= Police district =

Police subdivision responsible for a certain geographic area

Police district is a form of division of a geographical area patrolled by a police force. The 1885 Encyclopædia Britannica stated:

The determination of the geographical area of a police district is necessarily governed by a variety of circumstances. Physical features have sometimes to be taken into account as affecting the demarcations of intercourse, more frequently the occupations of the people and the amount of the population. A district may be too confined or too large for police purposes. The limited ideas of simple-minded rustics of a former generation whose views of complete independence consisted in inhabiting two adjacent rooms in different parishes, so as to effectually baffle the visits of parochial officers, is probably a notion of the past; but obstructions of a like kind may arise from too narrow boundaries. On the other hand dense populations or long-accustomed limits may outweigh convenience arising from a wide area.
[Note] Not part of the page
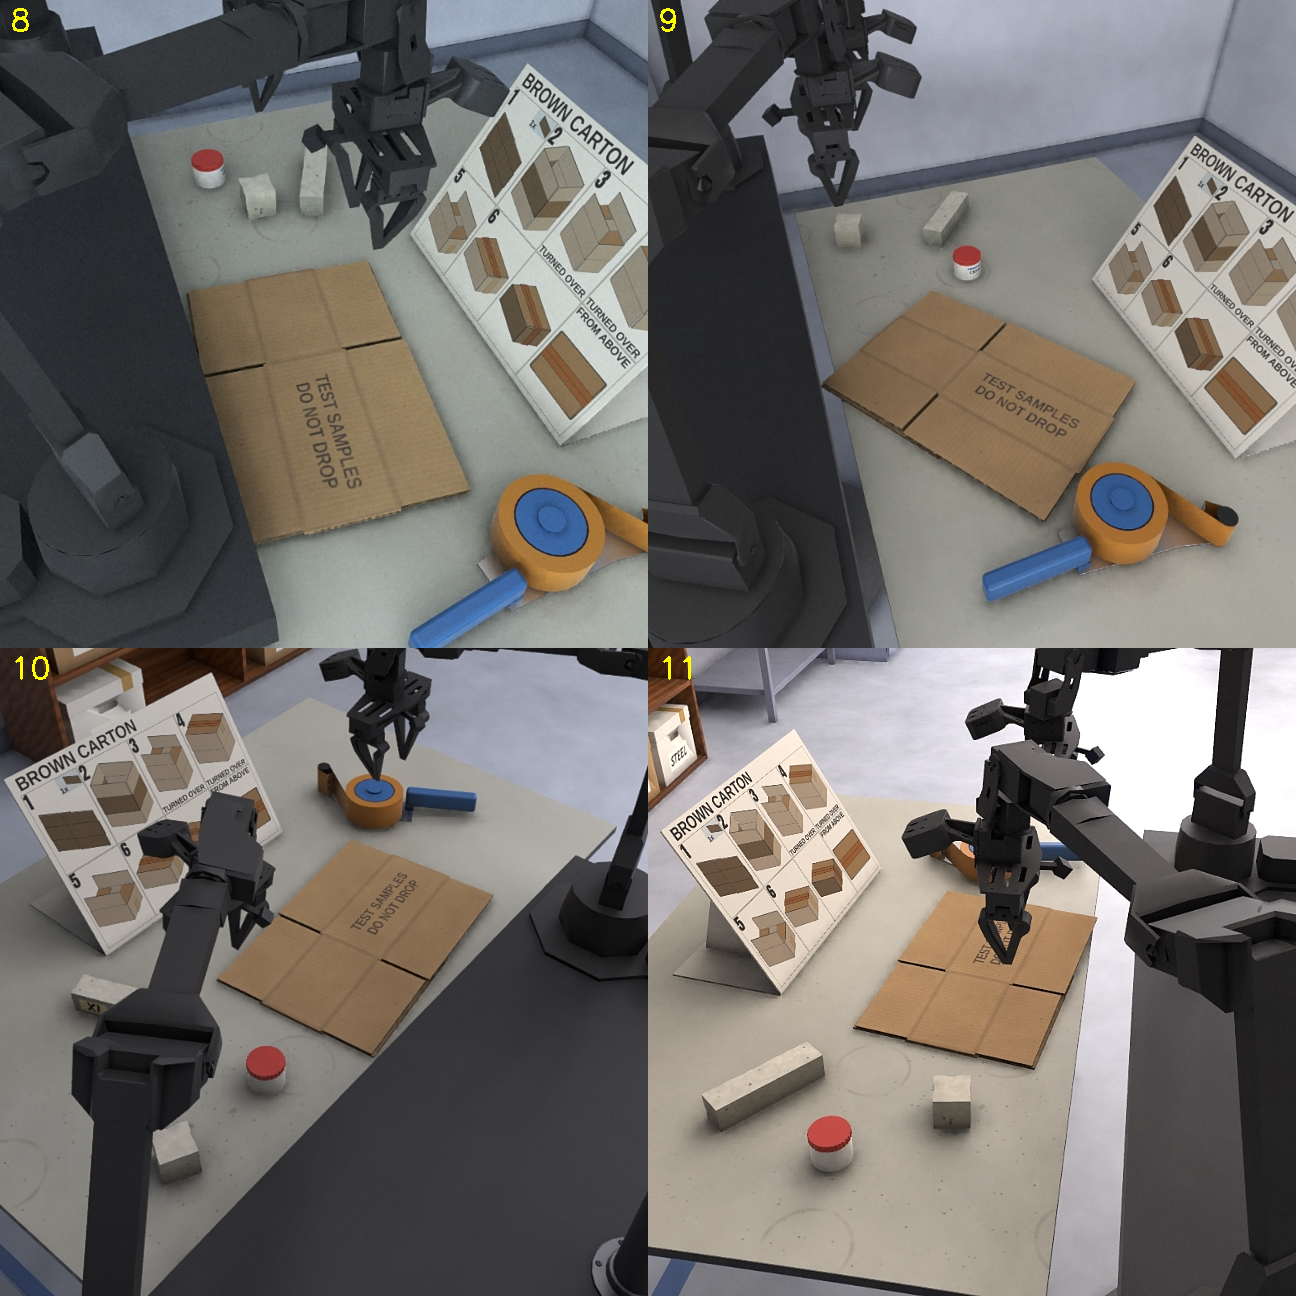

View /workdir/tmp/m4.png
In any case the making of altogether new boundaries merely for police purposes is very undesirable. The county, or divisions of a county or city, or the combination of parishes, ought to be and are sufficient for determining the boundaries of a police district.

== United States ==
Police forces using this format include:
- Chicago Police Department
- Baltimore Police Department
- Boston Police Department
- Milwaukee Police Department

Police forces using the term "zone" instead of "district" include:
- Atlanta Police Department
- Pittsburgh Police

== India ==

In India, a police district is an administrative and territorial jurisdiction of the state police. It is typically coterminous with a revenue district (administrative district), though this is not always the case. In large or urban areas, police district boundaries may differ from revenue districts for administrative and operational efficiency. As per the Kerala Police Act, a police district cannot extend across more than one revenue district (administrative district).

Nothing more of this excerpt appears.